Fear trumps science, as usual


     So ... half the government is telling us that Ebola is very hard to catch, which seems to be true, in that you have to actually handle the bodily fluids of the infected. You can't breath it in on the subway.
     Meanwhile, the other half of the government is calling for travel bans and quarantines and military involvement, and medical care workers who come back from Africa, even if they seem to be a little sick, or not sick at all, are being forcibly quarantined, despite the fact that the only people who are really at risk of catching the disease are the people caring for them.
     Which is it? 
     To me, the really bad thing about the Great American Ebola Scare of 2014, beside the fact that it happened and is still happening, is that next time some genuinely contagious disease occurs, our country will be less ready to cope with it, because people will look back at this enormous to-do over nearly nothing that we put ourselves through over Ebola, the little virus that cried wolf. (Not that it isn't a serious problem in Africa. But we aren't in Africa). 
     The top of the news just now was a nurse who apparently never had the disease is now coming out of the quarantine she never should have been put under in the first place. And of course she might sue. I have a hard time believing that that is really the most important thing going on in the world right now.

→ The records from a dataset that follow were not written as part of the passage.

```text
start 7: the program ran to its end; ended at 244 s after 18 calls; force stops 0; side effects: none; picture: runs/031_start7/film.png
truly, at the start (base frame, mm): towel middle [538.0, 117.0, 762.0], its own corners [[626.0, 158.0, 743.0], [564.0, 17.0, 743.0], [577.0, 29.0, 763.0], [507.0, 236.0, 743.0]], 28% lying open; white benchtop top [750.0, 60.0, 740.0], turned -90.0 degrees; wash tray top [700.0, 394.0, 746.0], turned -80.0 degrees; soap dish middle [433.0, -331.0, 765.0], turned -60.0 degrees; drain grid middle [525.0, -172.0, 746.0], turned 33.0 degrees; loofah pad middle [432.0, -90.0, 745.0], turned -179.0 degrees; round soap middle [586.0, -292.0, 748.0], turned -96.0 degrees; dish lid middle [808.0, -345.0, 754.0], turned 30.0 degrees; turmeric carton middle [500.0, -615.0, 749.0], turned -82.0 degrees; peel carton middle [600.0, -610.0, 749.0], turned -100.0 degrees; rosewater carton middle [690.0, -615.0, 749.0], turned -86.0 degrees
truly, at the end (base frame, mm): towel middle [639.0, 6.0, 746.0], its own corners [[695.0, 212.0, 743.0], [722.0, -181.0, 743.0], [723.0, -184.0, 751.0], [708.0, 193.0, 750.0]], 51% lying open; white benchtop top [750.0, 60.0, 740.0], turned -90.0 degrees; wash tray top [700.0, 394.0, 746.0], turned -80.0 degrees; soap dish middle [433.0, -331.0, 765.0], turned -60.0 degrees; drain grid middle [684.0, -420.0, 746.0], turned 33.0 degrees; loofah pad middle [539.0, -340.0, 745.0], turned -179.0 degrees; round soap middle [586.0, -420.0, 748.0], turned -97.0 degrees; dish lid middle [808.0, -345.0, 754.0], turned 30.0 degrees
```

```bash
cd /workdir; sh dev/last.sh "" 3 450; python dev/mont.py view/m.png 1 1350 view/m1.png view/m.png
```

We should be so lucky. Deep breath time.

2 comments:

  1. I have had a couple of MDs that I see tell me that we should restrict anyone that has been in the infected countries from entering here, other than medical personnel, who would be required to enter quarantine, when they return.
    Both said that the government hasn't the faintest idea what to do & is currently beholden to political correctness, because of the implication of racism, as to why they won't end people from that area of West Africa entering the US.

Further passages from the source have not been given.